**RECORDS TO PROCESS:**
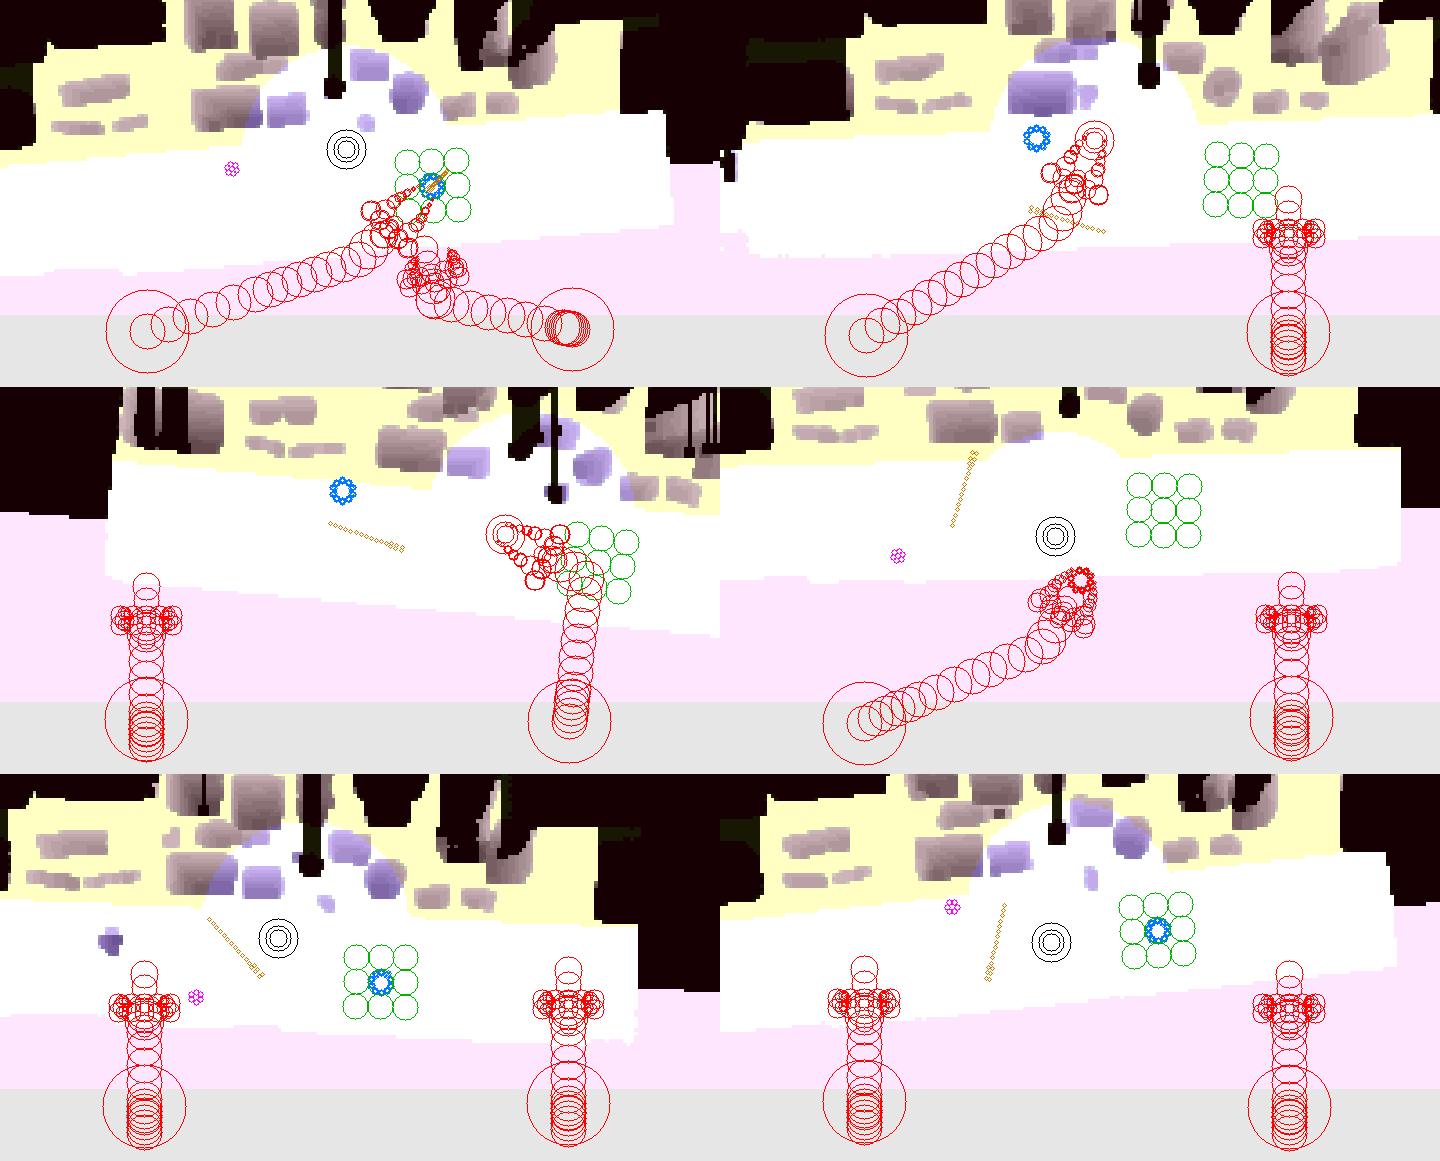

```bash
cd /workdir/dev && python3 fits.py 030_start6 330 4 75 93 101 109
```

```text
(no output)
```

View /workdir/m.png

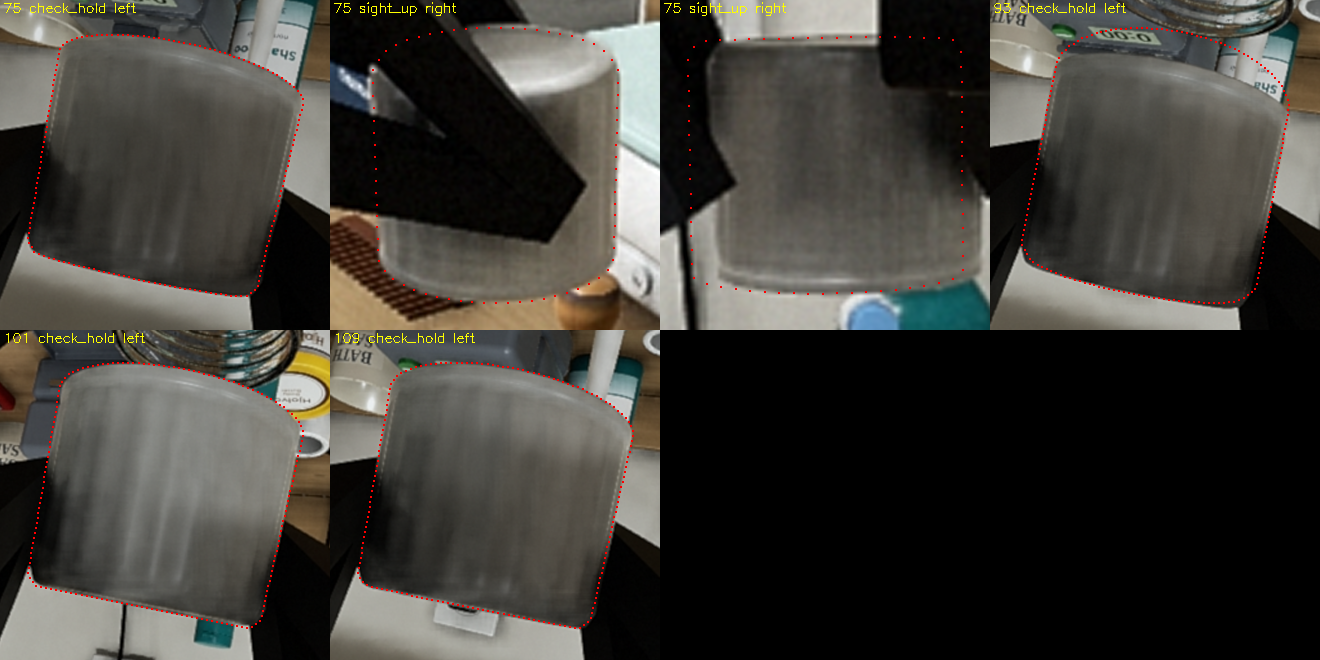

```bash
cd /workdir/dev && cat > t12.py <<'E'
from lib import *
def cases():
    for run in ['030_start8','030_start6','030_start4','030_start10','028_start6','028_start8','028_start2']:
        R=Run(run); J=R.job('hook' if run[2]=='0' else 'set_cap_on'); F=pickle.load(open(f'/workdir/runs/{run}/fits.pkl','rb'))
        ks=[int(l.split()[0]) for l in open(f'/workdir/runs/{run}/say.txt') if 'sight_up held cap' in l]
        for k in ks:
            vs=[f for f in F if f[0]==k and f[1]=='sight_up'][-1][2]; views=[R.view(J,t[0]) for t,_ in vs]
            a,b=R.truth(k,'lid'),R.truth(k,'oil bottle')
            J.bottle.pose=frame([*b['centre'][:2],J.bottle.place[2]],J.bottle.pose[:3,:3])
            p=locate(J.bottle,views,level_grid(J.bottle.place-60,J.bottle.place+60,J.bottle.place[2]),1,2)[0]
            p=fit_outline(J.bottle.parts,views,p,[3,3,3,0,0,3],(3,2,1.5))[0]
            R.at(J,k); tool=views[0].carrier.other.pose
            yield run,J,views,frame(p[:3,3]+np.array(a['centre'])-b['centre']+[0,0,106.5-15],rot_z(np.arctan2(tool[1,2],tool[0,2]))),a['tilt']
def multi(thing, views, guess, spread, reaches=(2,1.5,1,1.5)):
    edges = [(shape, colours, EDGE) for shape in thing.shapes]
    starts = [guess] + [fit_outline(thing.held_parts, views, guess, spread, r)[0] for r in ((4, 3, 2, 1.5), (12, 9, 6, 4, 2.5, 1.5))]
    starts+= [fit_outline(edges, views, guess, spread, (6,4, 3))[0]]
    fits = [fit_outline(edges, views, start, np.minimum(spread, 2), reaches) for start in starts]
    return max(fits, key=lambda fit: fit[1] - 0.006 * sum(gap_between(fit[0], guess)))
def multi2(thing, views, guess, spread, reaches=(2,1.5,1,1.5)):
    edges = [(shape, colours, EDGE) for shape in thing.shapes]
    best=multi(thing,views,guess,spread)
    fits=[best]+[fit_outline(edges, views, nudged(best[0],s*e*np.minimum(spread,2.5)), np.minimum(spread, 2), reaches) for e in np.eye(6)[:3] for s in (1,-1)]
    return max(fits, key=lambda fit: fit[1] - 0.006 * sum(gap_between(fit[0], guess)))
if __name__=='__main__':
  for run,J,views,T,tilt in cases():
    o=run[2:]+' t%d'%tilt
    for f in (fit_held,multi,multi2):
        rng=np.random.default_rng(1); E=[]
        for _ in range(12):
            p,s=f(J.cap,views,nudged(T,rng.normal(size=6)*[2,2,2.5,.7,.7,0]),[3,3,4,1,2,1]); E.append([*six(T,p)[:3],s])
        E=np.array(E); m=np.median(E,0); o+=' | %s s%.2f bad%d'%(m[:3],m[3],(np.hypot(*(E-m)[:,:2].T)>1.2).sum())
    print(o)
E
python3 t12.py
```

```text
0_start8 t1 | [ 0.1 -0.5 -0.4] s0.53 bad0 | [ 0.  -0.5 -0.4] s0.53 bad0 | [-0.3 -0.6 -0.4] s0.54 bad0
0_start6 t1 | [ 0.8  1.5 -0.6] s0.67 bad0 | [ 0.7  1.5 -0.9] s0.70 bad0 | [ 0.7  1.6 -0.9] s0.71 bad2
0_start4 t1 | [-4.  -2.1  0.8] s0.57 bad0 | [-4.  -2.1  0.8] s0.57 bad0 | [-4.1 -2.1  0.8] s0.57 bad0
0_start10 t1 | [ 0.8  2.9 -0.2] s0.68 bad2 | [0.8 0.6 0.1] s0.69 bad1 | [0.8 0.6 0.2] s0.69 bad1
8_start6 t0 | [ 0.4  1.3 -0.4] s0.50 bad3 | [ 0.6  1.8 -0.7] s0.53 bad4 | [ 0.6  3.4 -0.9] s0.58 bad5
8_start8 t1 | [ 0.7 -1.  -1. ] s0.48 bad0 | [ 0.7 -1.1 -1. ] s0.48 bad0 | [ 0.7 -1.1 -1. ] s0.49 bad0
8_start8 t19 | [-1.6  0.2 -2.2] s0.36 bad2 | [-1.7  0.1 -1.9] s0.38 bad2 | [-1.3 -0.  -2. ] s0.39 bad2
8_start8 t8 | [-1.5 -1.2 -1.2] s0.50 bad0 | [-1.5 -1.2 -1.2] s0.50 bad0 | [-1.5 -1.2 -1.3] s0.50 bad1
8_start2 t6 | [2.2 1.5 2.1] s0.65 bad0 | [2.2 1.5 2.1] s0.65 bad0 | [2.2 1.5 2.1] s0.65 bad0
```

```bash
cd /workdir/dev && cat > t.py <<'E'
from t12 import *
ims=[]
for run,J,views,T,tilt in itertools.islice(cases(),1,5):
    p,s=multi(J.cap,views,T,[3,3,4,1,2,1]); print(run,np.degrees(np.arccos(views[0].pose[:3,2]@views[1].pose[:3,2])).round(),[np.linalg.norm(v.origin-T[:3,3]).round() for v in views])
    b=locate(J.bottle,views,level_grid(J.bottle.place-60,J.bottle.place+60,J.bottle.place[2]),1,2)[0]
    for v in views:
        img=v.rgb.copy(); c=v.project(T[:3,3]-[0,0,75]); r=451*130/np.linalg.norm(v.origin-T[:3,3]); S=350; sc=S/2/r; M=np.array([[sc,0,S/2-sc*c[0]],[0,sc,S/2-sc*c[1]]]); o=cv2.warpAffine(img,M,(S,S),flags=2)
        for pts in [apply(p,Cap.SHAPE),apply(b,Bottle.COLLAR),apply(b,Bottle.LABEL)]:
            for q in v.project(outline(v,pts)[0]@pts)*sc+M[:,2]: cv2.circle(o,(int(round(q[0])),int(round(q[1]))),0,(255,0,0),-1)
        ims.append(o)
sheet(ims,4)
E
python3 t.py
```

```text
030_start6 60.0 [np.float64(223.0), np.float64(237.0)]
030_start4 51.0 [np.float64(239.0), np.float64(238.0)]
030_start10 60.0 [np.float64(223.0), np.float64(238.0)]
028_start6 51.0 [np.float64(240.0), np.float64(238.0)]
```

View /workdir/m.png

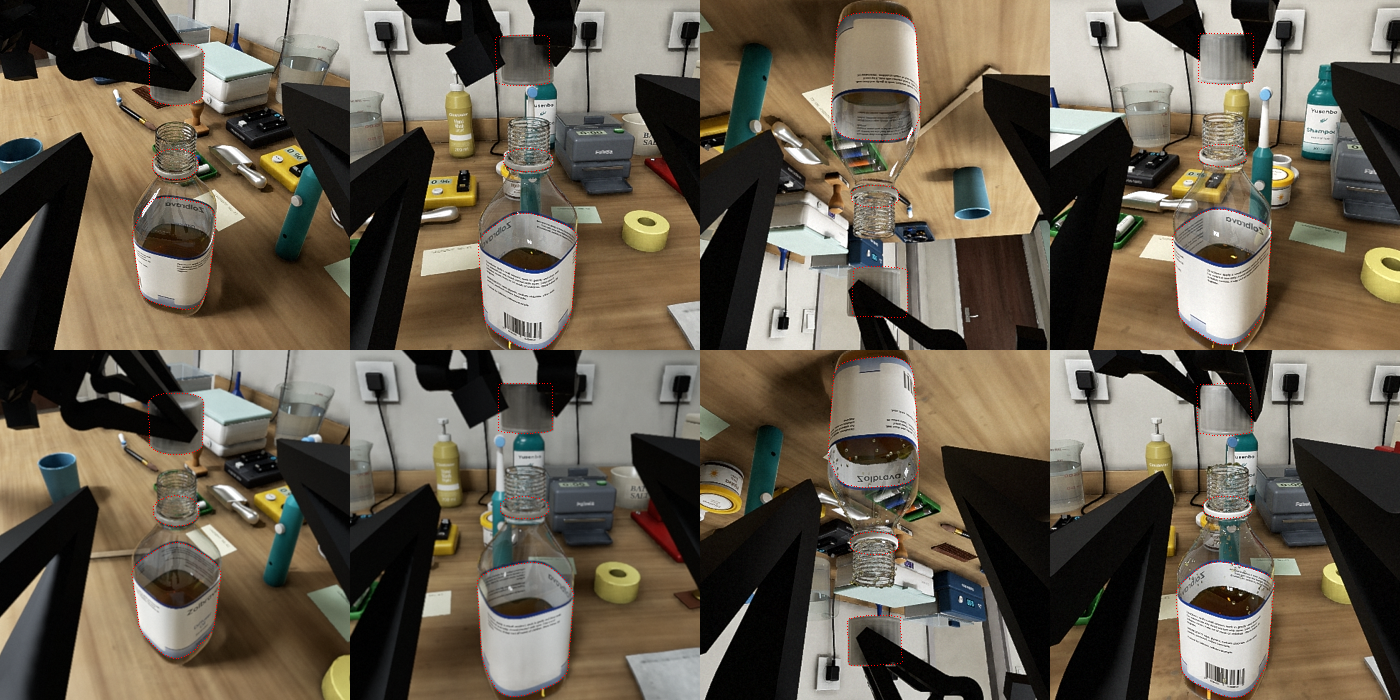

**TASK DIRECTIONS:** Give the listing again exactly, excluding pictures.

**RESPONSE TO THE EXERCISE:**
```bash
cd /workdir/dev && python3 fits.py 030_start6 330 4 75 93 101 109
```

```text
(no output)
```

View /workdir/m.png


```bash
cd /workdir/dev && cat > t12.py <<'E'
from lib import *
def cases():
    for run in ['030_start8','030_start6','030_start4','030_start10','028_start6','028_start8','028_start2']:
        R=Run(run); J=R.job('hook' if run[2]=='0' else 'set_cap_on'); F=pickle.load(open(f'/workdir/runs/{run}/fits.pkl','rb'))
        ks=[int(l.split()[0]) for l in open(f'/workdir/runs/{run}/say.txt') if 'sight_up held cap' in l]
        for k in ks:
            vs=[f for f in F if f[0]==k and f[1]=='sight_up'][-1][2]; views=[R.view(J,t[0]) for t,_ in vs]
            a,b=R.truth(k,'lid'),R.truth(k,'oil bottle')
            J.bottle.pose=frame([*b['centre'][:2],J.bottle.place[2]],J.bottle.pose[:3,:3])
            p=locate(J.bottle,views,level_grid(J.bottle.place-60,J.bottle.place+60,J.bottle.place[2]),1,2)[0]
            p=fit_outline(J.bottle.parts,views,p,[3,3,3,0,0,3],(3,2,1.5))[0]
            R.at(J,k); tool=views[0].carrier.other.pose
            yield run,J,views,frame(p[:3,3]+np.array(a['centre'])-b['centre']+[0,0,106.5-15],rot_z(np.arctan2(tool[1,2],tool[0,2]))),a['tilt']
def multi(thing, views, guess, spread, reaches=(2,1.5,1,1.5)):
    edges = [(shape, colours, EDGE) for shape in thing.shapes]
    starts = [guess] + [fit_outline(thing.held_parts, views, guess, spread, r)[0] for r in ((4, 3, 2, 1.5), (12, 9, 6, 4, 2.5, 1.5))]
    starts+= [fit_outline(edges, views, guess, spread, (6,4, 3))[0]]
    fits = [fit_outline(edges, views, start, np.minimum(spread, 2), reaches) for start in starts]
    return max(fits, key=lambda fit: fit[1] - 0.006 * sum(gap_between(fit[0], guess)))
def multi2(thing, views, guess, spread, reaches=(2,1.5,1,1.5)):
    edges = [(shape, colours, EDGE) for shape in thing.shapes]
    best=multi(thing,views,guess,spread)
    fits=[best]+[fit_outline(edges, views, nudged(best[0],s*e*np.minimum(spread,2.5)), np.minimum(spread, 2), reaches) for e in np.eye(6)[:3] for s in (1,-1)]
    return max(fits, key=lambda fit: fit[1] - 0.006 * sum(gap_between(fit[0], guess)))
if __name__=='__main__':
  for run,J,views,T,tilt in cases():
    o=run[2:]+' t%d'%tilt
    for f in (fit_held,multi,multi2):
        rng=np.random.default_rng(1); E=[]
        for _ in range(12):
            p,s=f(J.cap,views,nudged(T,rng.normal(size=6)*[2,2,2.5,.7,.7,0]),[3,3,4,1,2,1]); E.append([*six(T,p)[:3],s])
        E=np.array(E); m=np.median(E,0); o+=' | %s s%.2f bad%d'%(m[:3],m[3],(np.hypot(*(E-m)[:,:2].T)>1.2).sum())
    print(o)
E
python3 t12.py
```

```text
0_start8 t1 | [ 0.1 -0.5 -0.4] s0.53 bad0 | [ 0.  -0.5 -0.4] s0.53 bad0 | [-0.3 -0.6 -0.4] s0.54 bad0
0_start6 t1 | [ 0.8  1.5 -0.6] s0.67 bad0 | [ 0.7  1.5 -0.9] s0.70 bad0 | [ 0.7  1.6 -0.9] s0.71 bad2
0_start4 t1 | [-4.  -2.1  0.8] s0.57 bad0 | [-4.  -2.1  0.8] s0.57 bad0 | [-4.1 -2.1  0.8] s0.57 bad0
0_start10 t1 | [ 0.8  2.9 -0.2] s0.68 bad2 | [0.8 0.6 0.1] s0.69 bad1 | [0.8 0.6 0.2] s0.69 bad1
8_start6 t0 | [ 0.4  1.3 -0.4] s0.50 bad3 | [ 0.6  1.8 -0.7] s0.53 bad4 | [ 0.6  3.4 -0.9] s0.58 bad5
8_start8 t1 | [ 0.7 -1.  -1. ] s0.48 bad0 | [ 0.7 -1.1 -1. ] s0.48 bad0 | [ 0.7 -1.1 -1. ] s0.49 bad0
8_start8 t19 | [-1.6  0.2 -2.2] s0.36 bad2 | [-1.7  0.1 -1.9] s0.38 bad2 | [-1.3 -0.  -2. ] s0.39 bad2
8_start8 t8 | [-1.5 -1.2 -1.2] s0.50 bad0 | [-1.5 -1.2 -1.2] s0.50 bad0 | [-1.5 -1.2 -1.3] s0.50 bad1
8_start2 t6 | [2.2 1.5 2.1] s0.65 bad0 | [2.2 1.5 2.1] s0.65 bad0 | [2.2 1.5 2.1] s0.65 bad0
```

```bash
cd /workdir/dev && cat > t.py <<'E'
from t12 import *
ims=[]
for run,J,views,T,tilt in itertools.islice(cases(),1,5):
    p,s=multi(J.cap,views,T,[3,3,4,1,2,1]); print(run,np.degrees(np.arccos(views[0].pose[:3,2]@views[1].pose[:3,2])).round(),[np.linalg.norm(v.origin-T[:3,3]).round() for v in views])
    b=locate(J.bottle,views,level_grid(J.bottle.place-60,J.bottle.place+60,J.bottle.place[2]),1,2)[0]
    for v in views:
        img=v.rgb.copy(); c=v.project(T[:3,3]-[0,0,75]); r=451*130/np.linalg.norm(v.origin-T[:3,3]); S=350; sc=S/2/r; M=np.array([[sc,0,S/2-sc*c[0]],[0,sc,S/2-sc*c[1]]]); o=cv2.warpAffine(img,M,(S,S),flags=2)
        for pts in [apply(p,Cap.SHAPE),apply(b,Bottle.COLLAR),apply(b,Bottle.LABEL)]:
            for q in v.project(outline(v,pts)[0]@pts)*sc+M[:,2]: cv2.circle(o,(int(round(q[0])),int(round(q[1]))),0,(255,0,0),-1)
        ims.append(o)
sheet(ims,4)
E
python3 t.py
```

```text
030_start6 60.0 [np.float64(223.0), np.float64(237.0)]
030_start4 51.0 [np.float64(239.0), np.float64(238.0)]
030_start10 60.0 [np.float64(223.0), np.float64(238.0)]
028_start6 51.0 [np.float64(240.0), np.float64(238.0)]
```

View /workdir/m.png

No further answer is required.